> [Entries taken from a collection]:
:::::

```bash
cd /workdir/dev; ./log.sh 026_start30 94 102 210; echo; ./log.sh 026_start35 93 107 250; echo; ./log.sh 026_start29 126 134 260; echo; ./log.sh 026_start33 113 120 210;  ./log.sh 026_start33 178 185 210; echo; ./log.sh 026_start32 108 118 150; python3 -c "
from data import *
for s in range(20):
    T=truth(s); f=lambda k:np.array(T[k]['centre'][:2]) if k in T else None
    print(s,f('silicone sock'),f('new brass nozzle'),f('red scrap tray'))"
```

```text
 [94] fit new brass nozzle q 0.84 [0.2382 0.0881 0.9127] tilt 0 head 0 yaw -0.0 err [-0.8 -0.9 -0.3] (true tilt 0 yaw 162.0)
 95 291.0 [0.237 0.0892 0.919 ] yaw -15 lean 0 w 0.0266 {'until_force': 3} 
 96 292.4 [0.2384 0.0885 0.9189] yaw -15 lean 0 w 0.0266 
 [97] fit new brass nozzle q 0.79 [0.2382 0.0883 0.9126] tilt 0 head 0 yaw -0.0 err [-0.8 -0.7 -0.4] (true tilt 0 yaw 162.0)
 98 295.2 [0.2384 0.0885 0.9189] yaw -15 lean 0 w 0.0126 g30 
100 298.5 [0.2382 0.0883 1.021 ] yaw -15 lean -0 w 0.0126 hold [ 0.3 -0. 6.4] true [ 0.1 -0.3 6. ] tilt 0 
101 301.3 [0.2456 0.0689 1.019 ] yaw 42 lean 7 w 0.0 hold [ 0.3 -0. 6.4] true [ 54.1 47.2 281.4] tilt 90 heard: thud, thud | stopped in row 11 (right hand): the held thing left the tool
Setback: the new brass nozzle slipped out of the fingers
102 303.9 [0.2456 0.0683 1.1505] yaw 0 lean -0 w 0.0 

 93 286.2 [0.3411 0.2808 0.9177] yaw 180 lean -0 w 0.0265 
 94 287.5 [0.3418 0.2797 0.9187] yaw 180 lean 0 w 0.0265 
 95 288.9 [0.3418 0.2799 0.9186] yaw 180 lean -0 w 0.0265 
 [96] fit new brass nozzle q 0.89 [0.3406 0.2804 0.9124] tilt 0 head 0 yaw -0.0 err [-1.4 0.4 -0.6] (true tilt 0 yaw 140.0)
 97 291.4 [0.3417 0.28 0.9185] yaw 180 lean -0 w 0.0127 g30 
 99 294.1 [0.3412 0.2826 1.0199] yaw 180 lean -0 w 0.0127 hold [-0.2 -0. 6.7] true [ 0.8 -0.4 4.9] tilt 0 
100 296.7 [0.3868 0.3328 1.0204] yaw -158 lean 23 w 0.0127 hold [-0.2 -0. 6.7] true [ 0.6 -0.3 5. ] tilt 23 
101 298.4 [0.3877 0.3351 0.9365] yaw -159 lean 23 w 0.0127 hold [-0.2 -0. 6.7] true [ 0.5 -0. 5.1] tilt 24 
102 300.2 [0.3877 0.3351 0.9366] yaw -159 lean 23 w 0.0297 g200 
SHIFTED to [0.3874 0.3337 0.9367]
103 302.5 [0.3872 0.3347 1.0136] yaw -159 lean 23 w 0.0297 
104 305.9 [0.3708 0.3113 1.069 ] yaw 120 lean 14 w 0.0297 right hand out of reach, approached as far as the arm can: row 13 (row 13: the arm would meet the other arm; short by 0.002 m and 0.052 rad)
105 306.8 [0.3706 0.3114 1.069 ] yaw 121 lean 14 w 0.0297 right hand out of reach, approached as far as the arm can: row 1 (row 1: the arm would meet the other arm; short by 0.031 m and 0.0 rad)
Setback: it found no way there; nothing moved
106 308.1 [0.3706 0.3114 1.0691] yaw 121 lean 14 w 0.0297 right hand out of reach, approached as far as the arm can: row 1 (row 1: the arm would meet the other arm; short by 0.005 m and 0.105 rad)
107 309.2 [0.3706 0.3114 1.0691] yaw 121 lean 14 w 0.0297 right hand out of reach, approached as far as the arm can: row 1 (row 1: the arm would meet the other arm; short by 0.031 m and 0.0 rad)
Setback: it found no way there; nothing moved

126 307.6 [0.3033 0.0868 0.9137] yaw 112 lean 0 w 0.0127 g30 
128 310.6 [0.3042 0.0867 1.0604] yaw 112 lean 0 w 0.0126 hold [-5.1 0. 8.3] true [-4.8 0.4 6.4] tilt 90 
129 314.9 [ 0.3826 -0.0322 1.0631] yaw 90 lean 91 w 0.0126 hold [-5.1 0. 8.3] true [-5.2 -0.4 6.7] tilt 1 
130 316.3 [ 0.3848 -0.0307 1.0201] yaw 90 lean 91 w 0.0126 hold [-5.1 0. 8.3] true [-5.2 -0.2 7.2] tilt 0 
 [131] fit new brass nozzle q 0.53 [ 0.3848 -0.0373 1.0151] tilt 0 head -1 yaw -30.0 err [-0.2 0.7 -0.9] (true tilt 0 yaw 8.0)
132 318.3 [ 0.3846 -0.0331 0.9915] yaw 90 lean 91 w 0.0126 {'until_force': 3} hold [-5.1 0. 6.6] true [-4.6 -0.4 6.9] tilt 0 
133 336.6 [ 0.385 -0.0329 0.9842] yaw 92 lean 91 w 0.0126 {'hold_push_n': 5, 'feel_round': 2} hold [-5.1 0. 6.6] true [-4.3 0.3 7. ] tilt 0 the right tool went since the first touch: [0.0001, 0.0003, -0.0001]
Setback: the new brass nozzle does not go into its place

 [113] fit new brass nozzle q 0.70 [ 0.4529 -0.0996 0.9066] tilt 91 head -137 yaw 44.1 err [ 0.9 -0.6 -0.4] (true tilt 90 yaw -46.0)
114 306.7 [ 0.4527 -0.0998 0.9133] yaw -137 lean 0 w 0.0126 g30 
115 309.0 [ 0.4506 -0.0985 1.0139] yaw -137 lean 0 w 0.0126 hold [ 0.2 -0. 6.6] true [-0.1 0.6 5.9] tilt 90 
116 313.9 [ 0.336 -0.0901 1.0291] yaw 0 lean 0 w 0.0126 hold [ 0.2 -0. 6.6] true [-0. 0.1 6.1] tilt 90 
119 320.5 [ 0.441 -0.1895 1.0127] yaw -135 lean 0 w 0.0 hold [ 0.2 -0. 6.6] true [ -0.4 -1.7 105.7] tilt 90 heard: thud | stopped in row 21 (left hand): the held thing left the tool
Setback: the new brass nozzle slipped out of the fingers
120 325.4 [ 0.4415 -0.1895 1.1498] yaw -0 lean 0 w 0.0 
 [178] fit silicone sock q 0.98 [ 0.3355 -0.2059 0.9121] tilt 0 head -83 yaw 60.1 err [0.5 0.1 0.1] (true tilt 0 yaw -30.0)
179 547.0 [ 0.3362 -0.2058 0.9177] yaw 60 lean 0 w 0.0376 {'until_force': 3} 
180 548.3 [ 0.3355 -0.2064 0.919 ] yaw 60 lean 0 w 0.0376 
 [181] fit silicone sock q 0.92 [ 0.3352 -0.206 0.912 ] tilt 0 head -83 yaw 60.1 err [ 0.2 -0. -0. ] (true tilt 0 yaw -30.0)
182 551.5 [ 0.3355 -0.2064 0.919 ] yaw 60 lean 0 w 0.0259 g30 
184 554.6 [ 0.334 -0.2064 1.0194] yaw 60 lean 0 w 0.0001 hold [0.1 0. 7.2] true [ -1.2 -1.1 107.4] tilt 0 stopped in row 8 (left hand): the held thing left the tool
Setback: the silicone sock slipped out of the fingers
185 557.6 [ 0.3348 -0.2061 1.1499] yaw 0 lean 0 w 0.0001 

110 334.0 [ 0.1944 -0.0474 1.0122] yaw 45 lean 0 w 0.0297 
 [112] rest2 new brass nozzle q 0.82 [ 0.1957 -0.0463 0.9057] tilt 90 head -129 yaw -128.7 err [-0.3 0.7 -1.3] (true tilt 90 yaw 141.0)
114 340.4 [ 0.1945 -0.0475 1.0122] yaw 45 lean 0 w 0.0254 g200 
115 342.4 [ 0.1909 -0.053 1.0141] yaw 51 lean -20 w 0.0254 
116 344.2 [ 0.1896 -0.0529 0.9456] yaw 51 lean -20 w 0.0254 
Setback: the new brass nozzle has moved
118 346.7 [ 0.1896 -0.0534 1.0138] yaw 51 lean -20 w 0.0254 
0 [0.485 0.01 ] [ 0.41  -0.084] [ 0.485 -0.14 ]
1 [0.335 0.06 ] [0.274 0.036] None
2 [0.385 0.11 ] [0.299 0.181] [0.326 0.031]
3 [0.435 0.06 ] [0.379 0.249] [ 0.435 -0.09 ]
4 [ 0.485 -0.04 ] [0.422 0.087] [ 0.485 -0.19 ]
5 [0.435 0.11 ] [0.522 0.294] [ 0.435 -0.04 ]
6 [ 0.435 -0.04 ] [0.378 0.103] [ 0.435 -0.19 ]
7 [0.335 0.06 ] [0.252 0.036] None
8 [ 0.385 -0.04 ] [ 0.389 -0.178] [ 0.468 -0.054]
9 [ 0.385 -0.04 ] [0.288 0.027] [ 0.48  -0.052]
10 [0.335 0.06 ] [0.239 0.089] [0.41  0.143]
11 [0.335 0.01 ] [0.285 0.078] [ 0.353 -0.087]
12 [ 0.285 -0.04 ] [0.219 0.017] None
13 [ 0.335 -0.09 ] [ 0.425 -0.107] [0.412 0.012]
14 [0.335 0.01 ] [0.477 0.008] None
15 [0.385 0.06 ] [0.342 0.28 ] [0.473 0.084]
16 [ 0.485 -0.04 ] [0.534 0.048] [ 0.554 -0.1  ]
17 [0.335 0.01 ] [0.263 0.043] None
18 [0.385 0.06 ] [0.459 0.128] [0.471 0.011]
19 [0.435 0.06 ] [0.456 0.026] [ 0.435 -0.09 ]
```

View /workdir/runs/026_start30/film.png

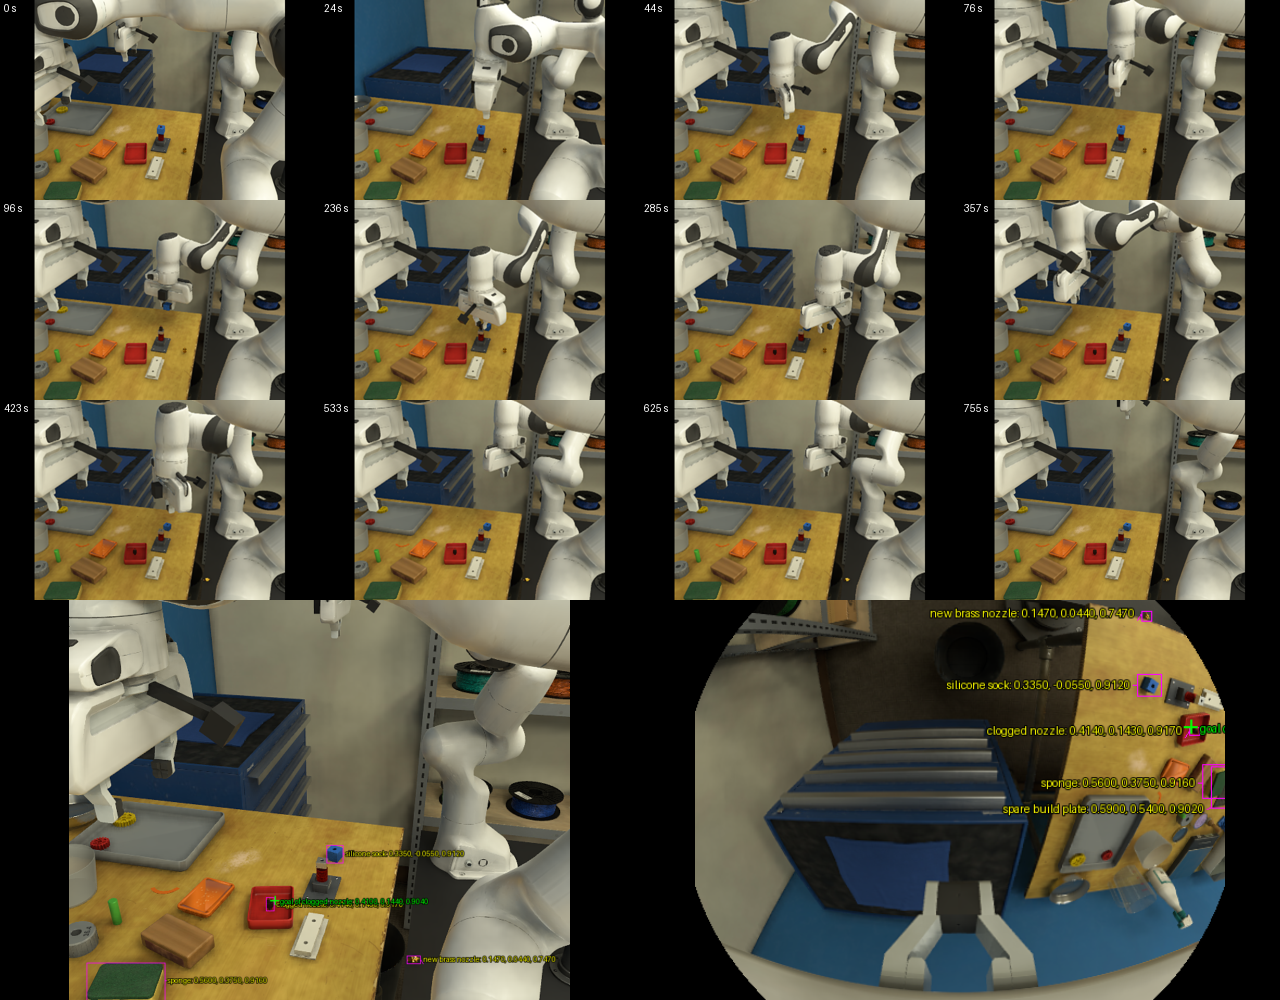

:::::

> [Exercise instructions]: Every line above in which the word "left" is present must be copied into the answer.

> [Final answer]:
101 301.3 [0.2456 0.0689 1.019 ] yaw 42 lean 7 w 0.0 hold [ 0.3 -0. 6.4] true [ 54.1 47.2 281.4] tilt 90 heard: thud, thud | stopped in row 11 (right hand): the held thing left the tool
119 320.5 [ 0.441 -0.1895 1.0127] yaw -135 lean 0 w 0.0 hold [ 0.2 -0. 6.6] true [ -0.4 -1.7 105.7] tilt 90 heard: thud | stopped in row 21 (left hand): the held thing left the tool
184 554.6 [ 0.334 -0.2064 1.0194] yaw 60 lean 0 w 0.0001 hold [0.1 0. 7.2] true [ -1.2 -1.1 107.4] tilt 0 stopped in row 8 (left hand): the held thing left the tool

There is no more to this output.